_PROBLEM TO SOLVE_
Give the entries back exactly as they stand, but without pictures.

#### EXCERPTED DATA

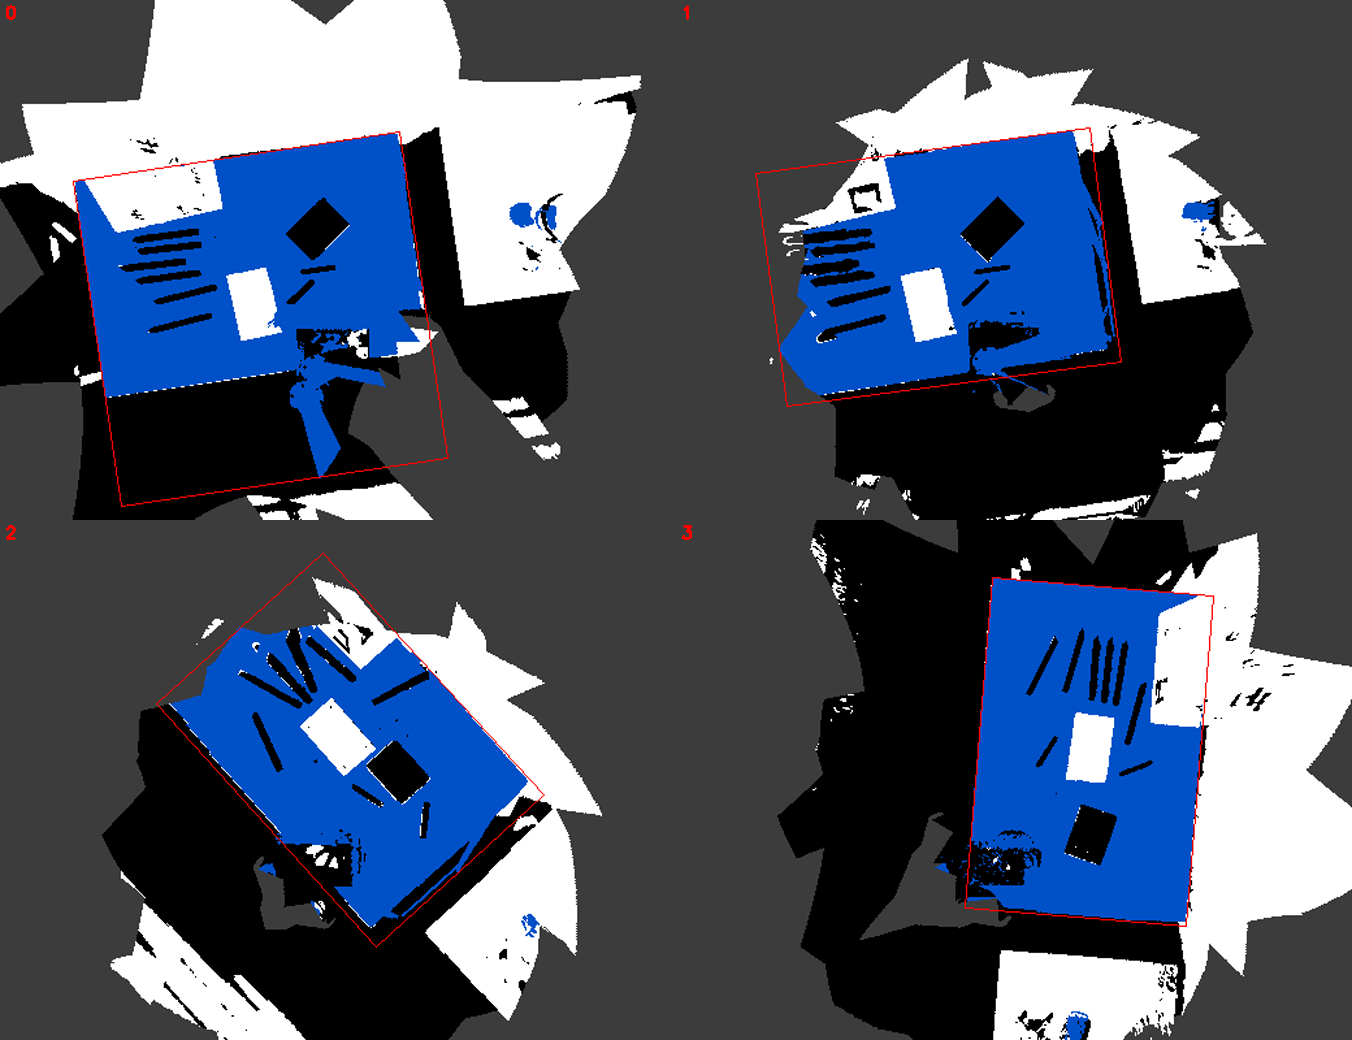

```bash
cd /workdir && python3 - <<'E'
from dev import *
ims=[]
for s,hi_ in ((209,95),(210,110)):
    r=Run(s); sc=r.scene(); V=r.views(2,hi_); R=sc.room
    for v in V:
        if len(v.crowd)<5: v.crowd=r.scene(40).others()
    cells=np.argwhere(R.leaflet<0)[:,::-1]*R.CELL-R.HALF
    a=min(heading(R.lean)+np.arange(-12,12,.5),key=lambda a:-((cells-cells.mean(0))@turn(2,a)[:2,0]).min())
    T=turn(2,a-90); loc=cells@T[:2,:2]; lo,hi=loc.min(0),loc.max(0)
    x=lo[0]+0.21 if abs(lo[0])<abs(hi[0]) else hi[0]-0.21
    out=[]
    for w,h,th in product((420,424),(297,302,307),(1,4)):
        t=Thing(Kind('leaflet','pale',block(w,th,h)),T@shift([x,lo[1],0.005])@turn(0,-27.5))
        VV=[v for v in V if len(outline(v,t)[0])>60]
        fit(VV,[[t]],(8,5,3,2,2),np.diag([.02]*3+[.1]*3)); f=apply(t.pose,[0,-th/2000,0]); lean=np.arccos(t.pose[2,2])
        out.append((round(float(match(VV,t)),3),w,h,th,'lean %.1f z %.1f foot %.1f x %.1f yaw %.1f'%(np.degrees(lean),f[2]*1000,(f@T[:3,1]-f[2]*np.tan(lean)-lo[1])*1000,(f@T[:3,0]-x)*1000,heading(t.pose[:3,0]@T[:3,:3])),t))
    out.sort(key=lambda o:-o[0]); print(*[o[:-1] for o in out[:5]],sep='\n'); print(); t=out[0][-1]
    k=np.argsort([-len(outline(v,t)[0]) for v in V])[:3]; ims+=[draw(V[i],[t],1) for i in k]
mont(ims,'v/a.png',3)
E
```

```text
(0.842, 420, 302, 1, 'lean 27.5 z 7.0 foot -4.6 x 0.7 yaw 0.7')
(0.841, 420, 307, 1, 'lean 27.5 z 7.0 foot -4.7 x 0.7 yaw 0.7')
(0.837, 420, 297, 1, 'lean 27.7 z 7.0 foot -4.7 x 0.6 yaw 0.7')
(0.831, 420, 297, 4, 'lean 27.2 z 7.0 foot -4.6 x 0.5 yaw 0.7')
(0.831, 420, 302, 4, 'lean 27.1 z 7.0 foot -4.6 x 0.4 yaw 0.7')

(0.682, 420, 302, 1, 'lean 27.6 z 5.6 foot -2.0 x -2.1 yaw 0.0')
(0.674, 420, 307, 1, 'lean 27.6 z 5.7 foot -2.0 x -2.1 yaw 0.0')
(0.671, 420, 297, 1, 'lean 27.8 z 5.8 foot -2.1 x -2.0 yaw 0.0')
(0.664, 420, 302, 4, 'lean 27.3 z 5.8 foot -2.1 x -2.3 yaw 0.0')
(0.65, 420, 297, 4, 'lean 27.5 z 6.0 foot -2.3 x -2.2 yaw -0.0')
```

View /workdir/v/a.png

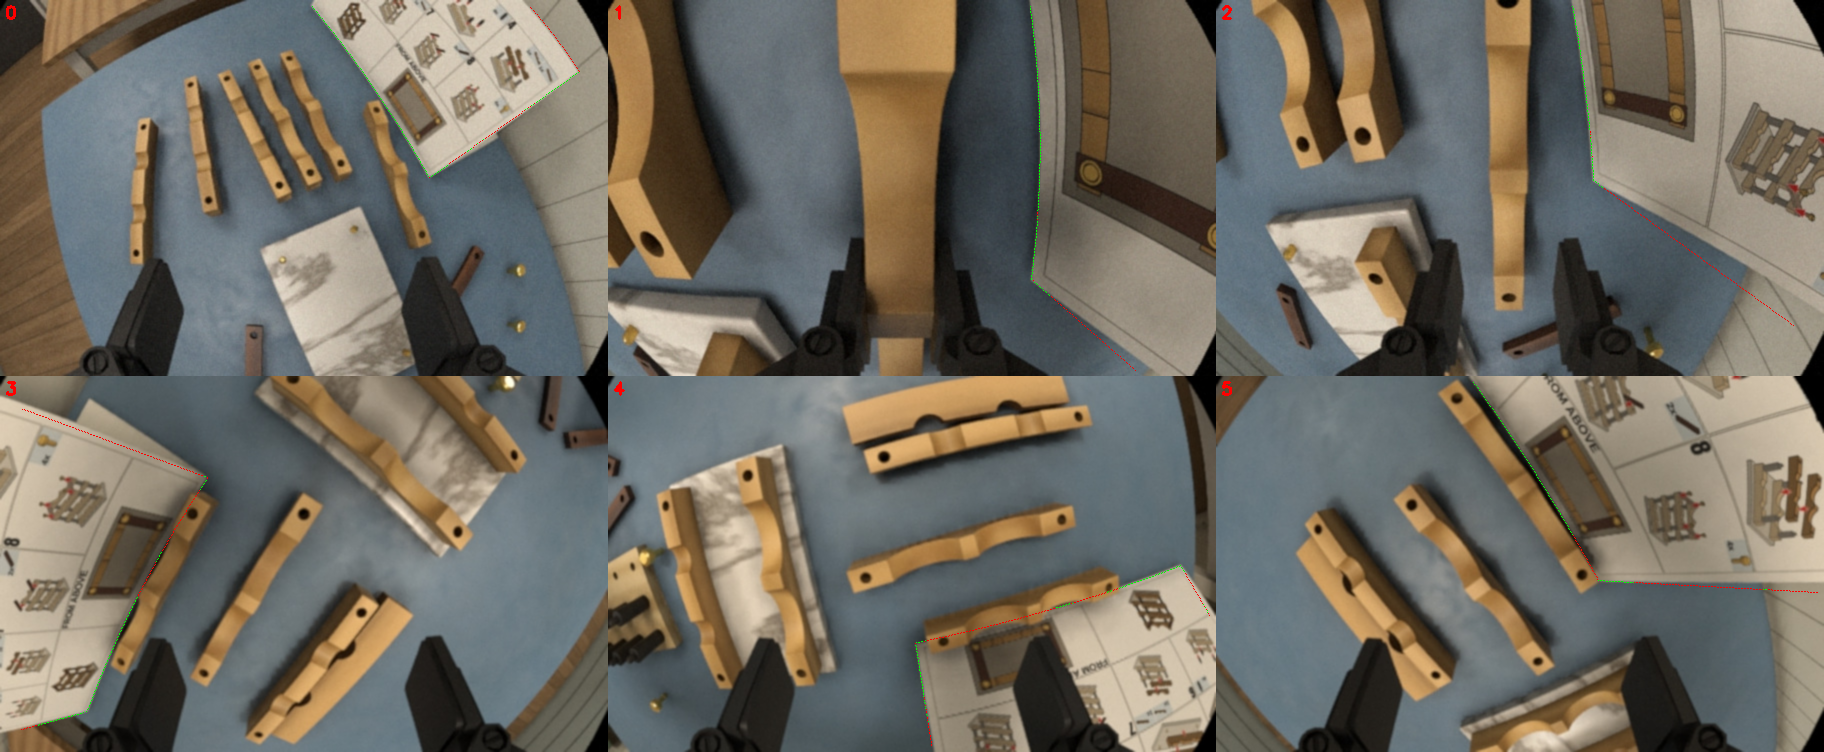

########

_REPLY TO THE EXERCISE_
```bash
cd /workdir && python3 - <<'E'
from dev import *
ims=[]
for s,hi_ in ((209,95),(210,110)):
    r=Run(s); sc=r.scene(); V=r.views(2,hi_); R=sc.room
    for v in V:
        if len(v.crowd)<5: v.crowd=r.scene(40).others()
    cells=np.argwhere(R.leaflet<0)[:,::-1]*R.CELL-R.HALF
    a=min(heading(R.lean)+np.arange(-12,12,.5),key=lambda a:-((cells-cells.mean(0))@turn(2,a)[:2,0]).min())
    T=turn(2,a-90); loc=cells@T[:2,:2]; lo,hi=loc.min(0),loc.max(0)
    x=lo[0]+0.21 if abs(lo[0])<abs(hi[0]) else hi[0]-0.21
    out=[]
    for w,h,th in product((420,424),(297,302,307),(1,4)):
        t=Thing(Kind('leaflet','pale',block(w,th,h)),T@shift([x,lo[1],0.005])@turn(0,-27.5))
        VV=[v for v in V if len(outline(v,t)[0])>60]
        fit(VV,[[t]],(8,5,3,2,2),np.diag([.02]*3+[.1]*3)); f=apply(t.pose,[0,-th/2000,0]); lean=np.arccos(t.pose[2,2])
        out.append((round(float(match(VV,t)),3),w,h,th,'lean %.1f z %.1f foot %.1f x %.1f yaw %.1f'%(np.degrees(lean),f[2]*1000,(f@T[:3,1]-f[2]*np.tan(lean)-lo[1])*1000,(f@T[:3,0]-x)*1000,heading(t.pose[:3,0]@T[:3,:3])),t))
    out.sort(key=lambda o:-o[0]); print(*[o[:-1] for o in out[:5]],sep='\n'); print(); t=out[0][-1]
    k=np.argsort([-len(outline(v,t)[0]) for v in V])[:3]; ims+=[draw(V[i],[t],1) for i in k]
mont(ims,'v/a.png',3)
E
```

```text
(0.842, 420, 302, 1, 'lean 27.5 z 7.0 foot -4.6 x 0.7 yaw 0.7')
(0.841, 420, 307, 1, 'lean 27.5 z 7.0 foot -4.7 x 0.7 yaw 0.7')
(0.837, 420, 297, 1, 'lean 27.7 z 7.0 foot -4.7 x 0.6 yaw 0.7')
(0.831, 420, 297, 4, 'lean 27.2 z 7.0 foot -4.6 x 0.5 yaw 0.7')
(0.831, 420, 302, 4, 'lean 27.1 z 7.0 foot -4.6 x 0.4 yaw 0.7')

(0.682, 420, 302, 1, 'lean 27.6 z 5.6 foot -2.0 x -2.1 yaw 0.0')
(0.674, 420, 307, 1, 'lean 27.6 z 5.7 foot -2.0 x -2.1 yaw 0.0')
(0.671, 420, 297, 1, 'lean 27.8 z 5.8 foot -2.1 x -2.0 yaw 0.0')
(0.664, 420, 302, 4, 'lean 27.3 z 5.8 foot -2.1 x -2.3 yaw 0.0')
(0.65, 420, 297, 4, 'lean 27.5 z 6.0 foot -2.3 x -2.2 yaw -0.0')
```

View /workdir/v/a.png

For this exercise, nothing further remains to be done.